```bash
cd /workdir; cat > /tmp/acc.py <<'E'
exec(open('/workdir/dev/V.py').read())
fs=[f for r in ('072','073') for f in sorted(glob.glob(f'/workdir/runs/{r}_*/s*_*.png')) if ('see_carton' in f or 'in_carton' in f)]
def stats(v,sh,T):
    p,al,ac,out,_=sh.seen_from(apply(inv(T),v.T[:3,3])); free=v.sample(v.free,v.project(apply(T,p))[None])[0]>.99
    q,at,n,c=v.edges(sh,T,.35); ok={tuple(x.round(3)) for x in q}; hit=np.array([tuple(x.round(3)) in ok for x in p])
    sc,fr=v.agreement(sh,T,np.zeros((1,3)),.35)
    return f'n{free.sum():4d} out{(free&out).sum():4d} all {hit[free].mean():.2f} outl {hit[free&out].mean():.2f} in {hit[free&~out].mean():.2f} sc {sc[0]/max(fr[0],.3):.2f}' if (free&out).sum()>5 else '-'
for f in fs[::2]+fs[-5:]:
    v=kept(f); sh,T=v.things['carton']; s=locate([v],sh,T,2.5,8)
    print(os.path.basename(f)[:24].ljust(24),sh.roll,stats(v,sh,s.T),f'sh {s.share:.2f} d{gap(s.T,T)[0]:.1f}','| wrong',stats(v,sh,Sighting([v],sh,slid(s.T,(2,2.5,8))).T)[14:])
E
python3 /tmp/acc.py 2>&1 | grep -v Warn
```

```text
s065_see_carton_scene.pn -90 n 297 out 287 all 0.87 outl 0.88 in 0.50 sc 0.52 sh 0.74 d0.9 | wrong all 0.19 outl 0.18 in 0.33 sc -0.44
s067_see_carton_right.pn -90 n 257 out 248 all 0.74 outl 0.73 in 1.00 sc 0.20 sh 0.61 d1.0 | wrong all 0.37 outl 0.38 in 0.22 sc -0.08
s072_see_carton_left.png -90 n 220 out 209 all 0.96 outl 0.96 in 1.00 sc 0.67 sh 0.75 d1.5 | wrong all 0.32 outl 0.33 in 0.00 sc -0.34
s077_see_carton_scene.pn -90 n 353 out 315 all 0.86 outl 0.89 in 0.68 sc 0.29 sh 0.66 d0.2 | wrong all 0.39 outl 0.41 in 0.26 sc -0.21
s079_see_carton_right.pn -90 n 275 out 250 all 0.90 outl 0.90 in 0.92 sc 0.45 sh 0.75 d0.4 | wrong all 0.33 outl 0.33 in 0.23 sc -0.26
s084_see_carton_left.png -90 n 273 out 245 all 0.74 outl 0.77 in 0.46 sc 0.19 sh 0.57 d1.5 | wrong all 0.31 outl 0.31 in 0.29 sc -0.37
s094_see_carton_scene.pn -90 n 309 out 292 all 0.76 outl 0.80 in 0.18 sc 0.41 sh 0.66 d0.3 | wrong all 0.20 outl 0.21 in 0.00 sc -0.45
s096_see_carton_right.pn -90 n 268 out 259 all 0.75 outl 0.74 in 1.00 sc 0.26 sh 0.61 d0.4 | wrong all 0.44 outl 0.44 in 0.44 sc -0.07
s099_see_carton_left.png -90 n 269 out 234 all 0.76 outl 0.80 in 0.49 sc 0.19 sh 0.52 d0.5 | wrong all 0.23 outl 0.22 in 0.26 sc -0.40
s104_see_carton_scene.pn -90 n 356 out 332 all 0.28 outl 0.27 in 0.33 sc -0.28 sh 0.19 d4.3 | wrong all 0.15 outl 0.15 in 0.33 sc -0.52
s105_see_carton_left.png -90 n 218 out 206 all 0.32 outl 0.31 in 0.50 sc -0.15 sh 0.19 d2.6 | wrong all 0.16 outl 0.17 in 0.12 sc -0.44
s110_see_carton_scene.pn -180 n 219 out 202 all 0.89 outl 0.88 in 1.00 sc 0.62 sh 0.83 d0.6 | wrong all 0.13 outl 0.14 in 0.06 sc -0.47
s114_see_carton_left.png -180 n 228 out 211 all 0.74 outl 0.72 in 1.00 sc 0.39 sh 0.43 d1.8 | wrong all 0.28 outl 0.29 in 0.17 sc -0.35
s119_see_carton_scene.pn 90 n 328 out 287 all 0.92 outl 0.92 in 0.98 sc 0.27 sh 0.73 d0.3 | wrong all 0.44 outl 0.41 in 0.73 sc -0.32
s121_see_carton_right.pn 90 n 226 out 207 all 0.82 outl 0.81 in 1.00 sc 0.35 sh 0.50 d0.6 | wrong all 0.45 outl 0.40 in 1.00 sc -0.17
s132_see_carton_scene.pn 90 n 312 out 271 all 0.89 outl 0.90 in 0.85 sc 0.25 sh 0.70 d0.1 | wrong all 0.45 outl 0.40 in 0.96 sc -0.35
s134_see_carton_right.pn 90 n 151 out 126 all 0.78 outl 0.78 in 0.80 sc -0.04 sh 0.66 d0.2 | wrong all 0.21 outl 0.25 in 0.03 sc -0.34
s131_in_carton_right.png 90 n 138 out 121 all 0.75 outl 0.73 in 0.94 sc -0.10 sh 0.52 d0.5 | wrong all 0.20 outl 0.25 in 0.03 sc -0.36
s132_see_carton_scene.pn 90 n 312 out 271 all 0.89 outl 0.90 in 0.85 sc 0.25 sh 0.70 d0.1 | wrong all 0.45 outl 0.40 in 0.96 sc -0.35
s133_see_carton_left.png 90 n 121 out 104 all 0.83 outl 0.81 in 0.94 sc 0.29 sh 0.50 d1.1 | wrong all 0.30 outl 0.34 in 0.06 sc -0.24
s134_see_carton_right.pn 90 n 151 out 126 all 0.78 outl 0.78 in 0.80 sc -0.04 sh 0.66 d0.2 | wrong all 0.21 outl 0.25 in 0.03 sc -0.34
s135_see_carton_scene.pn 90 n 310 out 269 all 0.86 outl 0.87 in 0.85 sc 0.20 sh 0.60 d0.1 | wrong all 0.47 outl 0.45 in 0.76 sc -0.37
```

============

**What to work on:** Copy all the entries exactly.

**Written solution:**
```bash
cd /workdir; cat > /tmp/acc.py <<'E'
exec(open('/workdir/dev/V.py').read())
fs=[f for r in ('072','073') for f in sorted(glob.glob(f'/workdir/runs/{r}_*/s*_*.png')) if ('see_carton' in f or 'in_carton' in f)]
def stats(v,sh,T):
    p,al,ac,out,_=sh.seen_from(apply(inv(T),v.T[:3,3])); free=v.sample(v.free,v.project(apply(T,p))[None])[0]>.99
    q,at,n,c=v.edges(sh,T,.35); ok={tuple(x.round(3)) for x in q}; hit=np.array([tuple(x.round(3)) in ok for x in p])
    sc,fr=v.agreement(sh,T,np.zeros((1,3)),.35)
    return f'n{free.sum():4d} out{(free&out).sum():4d} all {hit[free].mean():.2f} outl {hit[free&out].mean():.2f} in {hit[free&~out].mean():.2f} sc {sc[0]/max(fr[0],.3):.2f}' if (free&out).sum()>5 else '-'
for f in fs[::2]+fs[-5:]:
    v=kept(f); sh,T=v.things['carton']; s=locate([v],sh,T,2.5,8)
    print(os.path.basename(f)[:24].ljust(24),sh.roll,stats(v,sh,s.T),f'sh {s.share:.2f} d{gap(s.T,T)[0]:.1f}','| wrong',stats(v,sh,Sighting([v],sh,slid(s.T,(2,2.5,8))).T)[14:])
E
python3 /tmp/acc.py 2>&1 | grep -v Warn
```

```text
s065_see_carton_scene.pn -90 n 297 out 287 all 0.87 outl 0.88 in 0.50 sc 0.52 sh 0.74 d0.9 | wrong all 0.19 outl 0.18 in 0.33 sc -0.44
s067_see_carton_right.pn -90 n 257 out 248 all 0.74 outl 0.73 in 1.00 sc 0.20 sh 0.61 d1.0 | wrong all 0.37 outl 0.38 in 0.22 sc -0.08
s072_see_carton_left.png -90 n 220 out 209 all 0.96 outl 0.96 in 1.00 sc 0.67 sh 0.75 d1.5 | wrong all 0.32 outl 0.33 in 0.00 sc -0.34
s077_see_carton_scene.pn -90 n 353 out 315 all 0.86 outl 0.89 in 0.68 sc 0.29 sh 0.66 d0.2 | wrong all 0.39 outl 0.41 in 0.26 sc -0.21
s079_see_carton_right.pn -90 n 275 out 250 all 0.90 outl 0.90 in 0.92 sc 0.45 sh 0.75 d0.4 | wrong all 0.33 outl 0.33 in 0.23 sc -0.26
s084_see_carton_left.png -90 n 273 out 245 all 0.74 outl 0.77 in 0.46 sc 0.19 sh 0.57 d1.5 | wrong all 0.31 outl 0.31 in 0.29 sc -0.37
s094_see_carton_scene.pn -90 n 309 out 292 all 0.76 outl 0.80 in 0.18 sc 0.41 sh 0.66 d0.3 | wrong all 0.20 outl 0.21 in 0.00 sc -0.45
s096_see_carton_right.pn -90 n 268 out 259 all 0.75 outl 0.74 in 1.00 sc 0.26 sh 0.61 d0.4 | wrong all 0.44 outl 0.44 in 0.44 sc -0.07
s099_see_carton_left.png -90 n 269 out 234 all 0.76 outl 0.80 in 0.49 sc 0.19 sh 0.52 d0.5 | wrong all 0.23 outl 0.22 in 0.26 sc -0.40
s104_see_carton_scene.pn -90 n 356 out 332 all 0.28 outl 0.27 in 0.33 sc -0.28 sh 0.19 d4.3 | wrong all 0.15 outl 0.15 in 0.33 sc -0.52
s105_see_carton_left.png -90 n 218 out 206 all 0.32 outl 0.31 in 0.50 sc -0.15 sh 0.19 d2.6 | wrong all 0.16 outl 0.17 in 0.12 sc -0.44
s110_see_carton_scene.pn -180 n 219 out 202 all 0.89 outl 0.88 in 1.00 sc 0.62 sh 0.83 d0.6 | wrong all 0.13 outl 0.14 in 0.06 sc -0.47
s114_see_carton_left.png -180 n 228 out 211 all 0.74 outl 0.72 in 1.00 sc 0.39 sh 0.43 d1.8 | wrong all 0.28 outl 0.29 in 0.17 sc -0.35
s119_see_carton_scene.pn 90 n 328 out 287 all 0.92 outl 0.92 in 0.98 sc 0.27 sh 0.73 d0.3 | wrong all 0.44 outl 0.41 in 0.73 sc -0.32
s121_see_carton_right.pn 90 n 226 out 207 all 0.82 outl 0.81 in 1.00 sc 0.35 sh 0.50 d0.6 | wrong all 0.45 outl 0.40 in 1.00 sc -0.17
s132_see_carton_scene.pn 90 n 312 out 271 all 0.89 outl 0.90 in 0.85 sc 0.25 sh 0.70 d0.1 | wrong all 0.45 outl 0.40 in 0.96 sc -0.35
s134_see_carton_right.pn 90 n 151 out 126 all 0.78 outl 0.78 in 0.80 sc -0.04 sh 0.66 d0.2 | wrong all 0.21 outl 0.25 in 0.03 sc -0.34
s131_in_carton_right.png 90 n 138 out 121 all 0.75 outl 0.73 in 0.94 sc -0.10 sh 0.52 d0.5 | wrong all 0.20 outl 0.25 in 0.03 sc -0.36
s132_see_carton_scene.pn 90 n 312 out 271 all 0.89 outl 0.90 in 0.85 sc 0.25 sh 0.70 d0.1 | wrong all 0.45 outl 0.40 in 0.96 sc -0.35
s133_see_carton_left.png 90 n 121 out 104 all 0.83 outl 0.81 in 0.94 sc 0.29 sh 0.50 d1.1 | wrong all 0.30 outl 0.34 in 0.06 sc -0.24
s134_see_carton_right.pn 90 n 151 out 126 all 0.78 outl 0.78 in 0.80 sc -0.04 sh 0.66 d0.2 | wrong all 0.21 outl 0.25 in 0.03 sc -0.34
s135_see_carton_scene.pn 90 n 310 out 269 all 0.86 outl 0.87 in 0.85 sc 0.20 sh 0.60 d0.1 | wrong all 0.47 outl 0.45 in 0.76 sc -0.37
```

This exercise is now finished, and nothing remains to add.